Ketika hujan berhenti, matanya kembali bersinar melihat susunan warna-warni yang melengkung di langit, pelangi. Mulutnya sedikit ternganga, kagum akan keindahan warna-warni yang juga baru pertama kali dilihatnya. Dan ketika langit mulai menggelap ia tetap tidak beranjak dari posisinya berdiri. Kali ini ia terpaku akan taburan berlian langit yang disebut bintang. Kerlipnya bintang itu terpantul di mata jernihnya, membiaskan perasaan yang tak terucap yang selama ini selalu terpendam.
Ia memutuskan untuk duduk di hamparan gurun pasir itu, meskipun awalnya ia benci untuk keluar dari rumahnya. Hari ini berbeda, terlalu banyak keajaiban yang terjadi hari ini dan itu membuatnya tertarik untuk menyaksikan keajaiban apa lagi yang akan muncul.
Tiba-tiba ia merasakan hembusan angin mulai tidak terkontrol, angin itu berhembus seperti badai dan disusul oleh sebuah suara aneh yang terdengar seperti suara petir. Semakin lama angin itu semakin kencang hingga membuat pasir berterbangan menghalangi pandangannya. Sekilas ia bisa melihat ada sesuatu dibalik angin yang menimbulkan badai pasir tersebut, sesuatu atau lebih tepatnya seseorang yang melangkah ke arahnya.
Setelah badai pasir itu reda akhirnya ia bisa melihat dengan jelas seseorang yang mendekatinya itu. Orang itu, dengan rambut biru navy-nya, dengan warna mata yang berbeda, dengan trident yang mengkilat dan dengan senyuman yang penuh arti.
"Siapa?" tanyanya pada orang itu.
Pemuda itu tertawa dengan suara yang aneh, lalu secara perlahan menyentuh pipinya.
"Kufufufu, kau tidak ingat aku?"
Ia menepis tangan pemuda itu dan mundur beberapa langkah menjauhinya. "Kau siapa?" kali ini ia lebih memberikan tekanan pada kalimatnya.
"Rokudo Mukuro," bisik pemuda itu di telinganya.
Suara pemuda bernama Mukuro itu memberikan sensasi aneh diseluruh tubuhnya. Aneh bercampur bingung karena baru pertama kali ini ia dalam kenyataan bertemu dengan makhluk lain bahkan berbicara padanya.

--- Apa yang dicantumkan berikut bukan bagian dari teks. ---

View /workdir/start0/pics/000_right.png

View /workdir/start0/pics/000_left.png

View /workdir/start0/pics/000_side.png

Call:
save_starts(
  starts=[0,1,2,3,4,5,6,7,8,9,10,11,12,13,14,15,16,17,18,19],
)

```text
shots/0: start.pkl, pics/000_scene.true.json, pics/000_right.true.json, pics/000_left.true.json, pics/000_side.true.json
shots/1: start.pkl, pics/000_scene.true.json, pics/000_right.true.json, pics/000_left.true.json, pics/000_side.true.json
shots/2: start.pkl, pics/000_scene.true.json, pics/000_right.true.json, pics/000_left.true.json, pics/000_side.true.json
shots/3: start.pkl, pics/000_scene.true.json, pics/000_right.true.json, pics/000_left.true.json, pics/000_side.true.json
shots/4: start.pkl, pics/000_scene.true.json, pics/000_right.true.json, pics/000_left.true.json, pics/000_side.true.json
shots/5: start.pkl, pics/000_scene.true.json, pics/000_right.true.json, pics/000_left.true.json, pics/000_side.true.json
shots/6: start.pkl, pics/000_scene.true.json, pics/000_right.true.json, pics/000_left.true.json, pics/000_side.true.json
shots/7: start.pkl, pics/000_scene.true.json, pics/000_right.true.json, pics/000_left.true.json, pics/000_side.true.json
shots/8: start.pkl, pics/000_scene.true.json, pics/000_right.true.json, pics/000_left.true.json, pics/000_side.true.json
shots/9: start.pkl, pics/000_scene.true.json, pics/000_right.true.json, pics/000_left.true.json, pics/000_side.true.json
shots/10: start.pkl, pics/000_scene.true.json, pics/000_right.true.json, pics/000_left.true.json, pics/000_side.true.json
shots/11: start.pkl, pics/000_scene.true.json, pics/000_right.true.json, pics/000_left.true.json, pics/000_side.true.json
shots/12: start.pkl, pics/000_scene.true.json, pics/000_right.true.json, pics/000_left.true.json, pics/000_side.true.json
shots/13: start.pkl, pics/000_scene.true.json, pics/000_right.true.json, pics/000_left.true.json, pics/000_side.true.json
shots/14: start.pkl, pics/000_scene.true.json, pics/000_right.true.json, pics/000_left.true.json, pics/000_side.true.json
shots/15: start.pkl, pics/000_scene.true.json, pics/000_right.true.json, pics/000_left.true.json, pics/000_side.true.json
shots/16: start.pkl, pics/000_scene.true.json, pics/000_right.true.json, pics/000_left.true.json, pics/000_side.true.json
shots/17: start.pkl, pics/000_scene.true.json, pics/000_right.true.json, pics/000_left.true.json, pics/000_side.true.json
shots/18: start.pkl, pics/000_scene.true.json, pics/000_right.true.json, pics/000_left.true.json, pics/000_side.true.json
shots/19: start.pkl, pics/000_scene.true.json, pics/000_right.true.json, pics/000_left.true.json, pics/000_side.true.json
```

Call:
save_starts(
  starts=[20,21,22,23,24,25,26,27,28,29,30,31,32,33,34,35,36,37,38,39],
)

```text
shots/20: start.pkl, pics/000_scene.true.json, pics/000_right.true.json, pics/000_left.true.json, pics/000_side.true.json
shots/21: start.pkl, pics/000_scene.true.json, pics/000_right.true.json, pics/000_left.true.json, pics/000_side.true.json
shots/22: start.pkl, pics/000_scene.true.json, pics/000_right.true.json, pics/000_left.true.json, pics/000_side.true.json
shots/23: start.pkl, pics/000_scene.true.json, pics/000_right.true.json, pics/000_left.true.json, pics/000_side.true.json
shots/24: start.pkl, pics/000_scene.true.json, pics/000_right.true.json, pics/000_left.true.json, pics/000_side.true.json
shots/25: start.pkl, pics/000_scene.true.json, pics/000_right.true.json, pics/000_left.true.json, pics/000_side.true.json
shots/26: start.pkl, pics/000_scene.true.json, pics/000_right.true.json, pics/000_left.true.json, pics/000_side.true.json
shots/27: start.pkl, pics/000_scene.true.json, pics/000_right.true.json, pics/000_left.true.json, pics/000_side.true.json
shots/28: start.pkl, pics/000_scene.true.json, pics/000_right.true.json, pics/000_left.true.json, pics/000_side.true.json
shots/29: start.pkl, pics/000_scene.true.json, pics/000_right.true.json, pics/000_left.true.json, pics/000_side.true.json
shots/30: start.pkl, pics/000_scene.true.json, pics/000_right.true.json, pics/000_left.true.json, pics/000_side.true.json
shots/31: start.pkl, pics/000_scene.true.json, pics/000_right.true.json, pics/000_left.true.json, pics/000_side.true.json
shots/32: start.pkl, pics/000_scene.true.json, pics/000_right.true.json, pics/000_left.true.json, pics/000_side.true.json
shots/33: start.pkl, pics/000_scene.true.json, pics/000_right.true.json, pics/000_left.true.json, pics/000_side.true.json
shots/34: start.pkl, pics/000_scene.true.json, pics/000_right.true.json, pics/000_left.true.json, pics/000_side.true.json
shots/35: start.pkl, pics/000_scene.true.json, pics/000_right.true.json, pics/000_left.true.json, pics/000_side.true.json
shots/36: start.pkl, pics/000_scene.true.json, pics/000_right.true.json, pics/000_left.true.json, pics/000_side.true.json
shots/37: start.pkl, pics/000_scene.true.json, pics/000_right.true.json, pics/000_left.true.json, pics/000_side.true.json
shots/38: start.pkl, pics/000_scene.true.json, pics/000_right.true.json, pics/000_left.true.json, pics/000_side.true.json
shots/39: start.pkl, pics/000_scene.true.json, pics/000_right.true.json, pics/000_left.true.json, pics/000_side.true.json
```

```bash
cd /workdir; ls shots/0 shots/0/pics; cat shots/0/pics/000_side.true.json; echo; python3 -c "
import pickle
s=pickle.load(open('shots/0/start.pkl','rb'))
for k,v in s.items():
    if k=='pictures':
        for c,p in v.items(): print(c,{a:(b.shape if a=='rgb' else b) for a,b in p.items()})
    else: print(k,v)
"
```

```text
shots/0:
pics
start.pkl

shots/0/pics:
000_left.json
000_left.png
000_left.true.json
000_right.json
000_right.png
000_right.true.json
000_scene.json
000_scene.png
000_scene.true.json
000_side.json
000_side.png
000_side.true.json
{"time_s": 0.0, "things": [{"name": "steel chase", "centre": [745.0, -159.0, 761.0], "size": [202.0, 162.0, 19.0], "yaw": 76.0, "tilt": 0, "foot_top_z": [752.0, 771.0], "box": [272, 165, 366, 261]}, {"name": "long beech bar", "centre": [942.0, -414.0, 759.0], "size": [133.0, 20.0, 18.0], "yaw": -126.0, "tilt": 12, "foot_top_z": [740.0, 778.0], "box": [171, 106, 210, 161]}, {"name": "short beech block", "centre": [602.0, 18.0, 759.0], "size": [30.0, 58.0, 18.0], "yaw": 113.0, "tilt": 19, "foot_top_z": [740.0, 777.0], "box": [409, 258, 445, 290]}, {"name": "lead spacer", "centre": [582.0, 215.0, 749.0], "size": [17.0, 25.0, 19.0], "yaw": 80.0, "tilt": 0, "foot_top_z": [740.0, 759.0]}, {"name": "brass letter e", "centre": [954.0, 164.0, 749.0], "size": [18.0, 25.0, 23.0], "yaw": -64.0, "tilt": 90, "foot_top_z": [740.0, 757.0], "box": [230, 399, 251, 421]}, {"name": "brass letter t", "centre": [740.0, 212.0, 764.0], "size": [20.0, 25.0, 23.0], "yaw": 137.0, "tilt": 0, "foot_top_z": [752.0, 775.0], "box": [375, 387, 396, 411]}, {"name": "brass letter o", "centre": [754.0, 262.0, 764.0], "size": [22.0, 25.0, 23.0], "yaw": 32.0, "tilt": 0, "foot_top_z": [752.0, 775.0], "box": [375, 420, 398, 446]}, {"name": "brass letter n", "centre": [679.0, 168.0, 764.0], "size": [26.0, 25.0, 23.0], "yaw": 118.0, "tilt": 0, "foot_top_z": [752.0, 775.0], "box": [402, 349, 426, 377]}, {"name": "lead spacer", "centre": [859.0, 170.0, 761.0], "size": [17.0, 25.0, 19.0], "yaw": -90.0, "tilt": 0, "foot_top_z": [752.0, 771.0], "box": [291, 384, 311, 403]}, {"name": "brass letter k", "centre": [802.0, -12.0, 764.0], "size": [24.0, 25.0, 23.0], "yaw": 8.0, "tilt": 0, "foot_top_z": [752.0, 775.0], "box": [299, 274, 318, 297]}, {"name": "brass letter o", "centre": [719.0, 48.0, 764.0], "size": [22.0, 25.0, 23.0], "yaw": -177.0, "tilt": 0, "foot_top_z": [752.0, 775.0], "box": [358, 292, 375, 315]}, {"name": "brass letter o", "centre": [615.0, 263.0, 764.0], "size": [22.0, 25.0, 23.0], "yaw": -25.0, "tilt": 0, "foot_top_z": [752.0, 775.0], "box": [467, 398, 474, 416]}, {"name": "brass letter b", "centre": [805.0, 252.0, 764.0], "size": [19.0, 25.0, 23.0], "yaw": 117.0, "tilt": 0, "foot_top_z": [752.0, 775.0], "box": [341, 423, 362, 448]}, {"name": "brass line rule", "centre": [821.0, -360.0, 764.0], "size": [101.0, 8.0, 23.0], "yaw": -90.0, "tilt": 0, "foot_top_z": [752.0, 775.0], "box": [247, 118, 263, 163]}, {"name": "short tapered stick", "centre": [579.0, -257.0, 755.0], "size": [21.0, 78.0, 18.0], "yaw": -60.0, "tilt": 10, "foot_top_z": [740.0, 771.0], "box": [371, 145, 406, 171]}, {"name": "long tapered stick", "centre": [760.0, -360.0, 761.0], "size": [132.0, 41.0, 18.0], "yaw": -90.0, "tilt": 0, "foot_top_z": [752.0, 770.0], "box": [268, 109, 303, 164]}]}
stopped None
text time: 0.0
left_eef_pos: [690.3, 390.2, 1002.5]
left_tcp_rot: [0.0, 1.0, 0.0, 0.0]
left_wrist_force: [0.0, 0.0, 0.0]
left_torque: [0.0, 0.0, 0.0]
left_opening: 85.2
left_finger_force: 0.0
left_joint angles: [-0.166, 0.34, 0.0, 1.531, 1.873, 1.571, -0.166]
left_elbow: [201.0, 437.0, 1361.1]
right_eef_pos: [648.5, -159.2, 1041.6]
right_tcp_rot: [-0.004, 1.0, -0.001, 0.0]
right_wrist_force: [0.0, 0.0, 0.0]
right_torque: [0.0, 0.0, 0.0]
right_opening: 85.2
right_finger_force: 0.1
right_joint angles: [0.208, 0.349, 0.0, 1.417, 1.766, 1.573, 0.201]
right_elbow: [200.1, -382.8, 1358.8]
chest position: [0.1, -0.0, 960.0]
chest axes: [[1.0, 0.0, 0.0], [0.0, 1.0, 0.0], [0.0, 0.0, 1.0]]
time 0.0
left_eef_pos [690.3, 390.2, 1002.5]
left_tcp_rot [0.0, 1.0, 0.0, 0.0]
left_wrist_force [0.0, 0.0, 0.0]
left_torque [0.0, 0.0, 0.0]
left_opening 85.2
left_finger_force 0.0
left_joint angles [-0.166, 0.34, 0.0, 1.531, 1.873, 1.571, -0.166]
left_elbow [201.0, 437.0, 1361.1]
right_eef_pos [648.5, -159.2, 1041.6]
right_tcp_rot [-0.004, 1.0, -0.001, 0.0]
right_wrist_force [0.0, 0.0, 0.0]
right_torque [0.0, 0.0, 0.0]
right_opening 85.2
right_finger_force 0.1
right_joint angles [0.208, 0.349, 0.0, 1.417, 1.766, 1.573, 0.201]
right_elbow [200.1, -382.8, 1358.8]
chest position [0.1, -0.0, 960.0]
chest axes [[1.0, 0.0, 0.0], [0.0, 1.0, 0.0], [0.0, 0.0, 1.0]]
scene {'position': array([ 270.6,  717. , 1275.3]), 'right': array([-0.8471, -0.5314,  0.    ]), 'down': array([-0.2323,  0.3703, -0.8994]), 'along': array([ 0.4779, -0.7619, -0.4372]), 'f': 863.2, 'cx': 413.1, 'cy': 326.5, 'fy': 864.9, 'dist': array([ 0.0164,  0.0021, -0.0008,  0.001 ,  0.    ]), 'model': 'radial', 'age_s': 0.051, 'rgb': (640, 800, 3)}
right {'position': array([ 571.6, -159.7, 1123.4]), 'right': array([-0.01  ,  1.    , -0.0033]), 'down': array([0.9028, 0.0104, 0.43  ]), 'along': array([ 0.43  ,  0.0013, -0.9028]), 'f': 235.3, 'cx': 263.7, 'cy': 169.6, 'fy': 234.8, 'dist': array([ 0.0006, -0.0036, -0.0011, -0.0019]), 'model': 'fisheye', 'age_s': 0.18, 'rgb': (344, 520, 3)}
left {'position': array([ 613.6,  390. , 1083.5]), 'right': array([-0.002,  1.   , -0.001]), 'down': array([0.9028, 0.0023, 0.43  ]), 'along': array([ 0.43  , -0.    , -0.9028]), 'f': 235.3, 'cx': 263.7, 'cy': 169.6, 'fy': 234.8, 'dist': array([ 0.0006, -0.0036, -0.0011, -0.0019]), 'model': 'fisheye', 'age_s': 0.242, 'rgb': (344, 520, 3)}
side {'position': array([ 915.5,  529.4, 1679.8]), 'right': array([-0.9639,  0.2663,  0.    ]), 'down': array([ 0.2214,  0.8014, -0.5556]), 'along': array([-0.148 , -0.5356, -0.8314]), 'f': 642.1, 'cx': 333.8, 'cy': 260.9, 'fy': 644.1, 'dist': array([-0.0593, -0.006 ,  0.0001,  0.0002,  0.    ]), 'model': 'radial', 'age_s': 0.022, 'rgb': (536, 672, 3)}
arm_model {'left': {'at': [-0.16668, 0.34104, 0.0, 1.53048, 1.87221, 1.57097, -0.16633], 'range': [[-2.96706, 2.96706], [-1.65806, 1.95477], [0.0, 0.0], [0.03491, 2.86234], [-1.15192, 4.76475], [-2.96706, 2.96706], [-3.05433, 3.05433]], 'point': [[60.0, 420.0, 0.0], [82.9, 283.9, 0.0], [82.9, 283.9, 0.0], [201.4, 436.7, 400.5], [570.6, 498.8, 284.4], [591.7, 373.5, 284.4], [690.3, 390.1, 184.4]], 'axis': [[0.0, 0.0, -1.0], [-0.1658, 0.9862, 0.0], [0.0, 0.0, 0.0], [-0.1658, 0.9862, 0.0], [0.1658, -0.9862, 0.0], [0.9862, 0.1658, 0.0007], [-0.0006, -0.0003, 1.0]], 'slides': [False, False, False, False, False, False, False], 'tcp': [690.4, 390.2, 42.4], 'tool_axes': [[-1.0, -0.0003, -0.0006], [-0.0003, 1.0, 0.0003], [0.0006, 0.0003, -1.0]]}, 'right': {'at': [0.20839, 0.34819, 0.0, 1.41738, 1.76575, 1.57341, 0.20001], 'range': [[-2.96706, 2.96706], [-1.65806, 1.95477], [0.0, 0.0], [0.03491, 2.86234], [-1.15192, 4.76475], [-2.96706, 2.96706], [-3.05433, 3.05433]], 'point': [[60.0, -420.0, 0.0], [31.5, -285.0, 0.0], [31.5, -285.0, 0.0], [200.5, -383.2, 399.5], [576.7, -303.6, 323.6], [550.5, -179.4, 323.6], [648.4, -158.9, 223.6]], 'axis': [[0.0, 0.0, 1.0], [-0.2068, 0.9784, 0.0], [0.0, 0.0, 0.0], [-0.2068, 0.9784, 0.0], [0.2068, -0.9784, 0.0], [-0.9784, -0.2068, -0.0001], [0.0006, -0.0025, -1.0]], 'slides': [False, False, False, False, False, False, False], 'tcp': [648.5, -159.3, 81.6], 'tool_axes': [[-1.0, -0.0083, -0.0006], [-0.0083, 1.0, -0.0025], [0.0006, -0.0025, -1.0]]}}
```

"Kita pernah bertemu di dalam mimpi." Mukuro tidak bisa menghentikan senyumnya, entah karena memang itu sifat dari pemuda berwajah tampan itu atau karena gambaran dari perasaan yang senang bertemu dengannya.
"Mimpi?" Ia teringat akan mimpinya beberapa waktu yang lalu, sebuah mimpi yang ia lupakan. Ia mencoba mengingat kembali mimpi apa itu, tetapi sulit yang ia temukan hanyalah kilasan memori tanpa suara dan hanya berupa siluet.
"Ya, aku datang untuk memenuhi janjiku." Tiba-tiba Mukuro memeluknya dengan sangat erat. Tentu saja ia mencoba lepas dari pelukan itu tetapi usahanya terhenti ketika Mukuro membisikkan sesuatu. Sesuatu yang membuatnya lemah, sesuatu yang membuat degupan jantungnya menjadi tak karuan, sesuatu yang sejak lama ingin ia dengar. Seiring dengan pelukan itu langit di dunia ini mulai runtuh, hancur seperti puzzle yang berantakan ketika dibongkar. Lalu sekali lagi, Mukuro berbisik, bisikan yang semakin membuat dimensi ke seribu ini hancur.
"Aku menemukanmu, Hibari Kyoya."
.
"Kau, maukah kau menemukanku? Keluarkan aku dari dunia ini."
"Aku berjanji, aku akan menemukanmu dan menghancurkan dunia yang mengurungmu."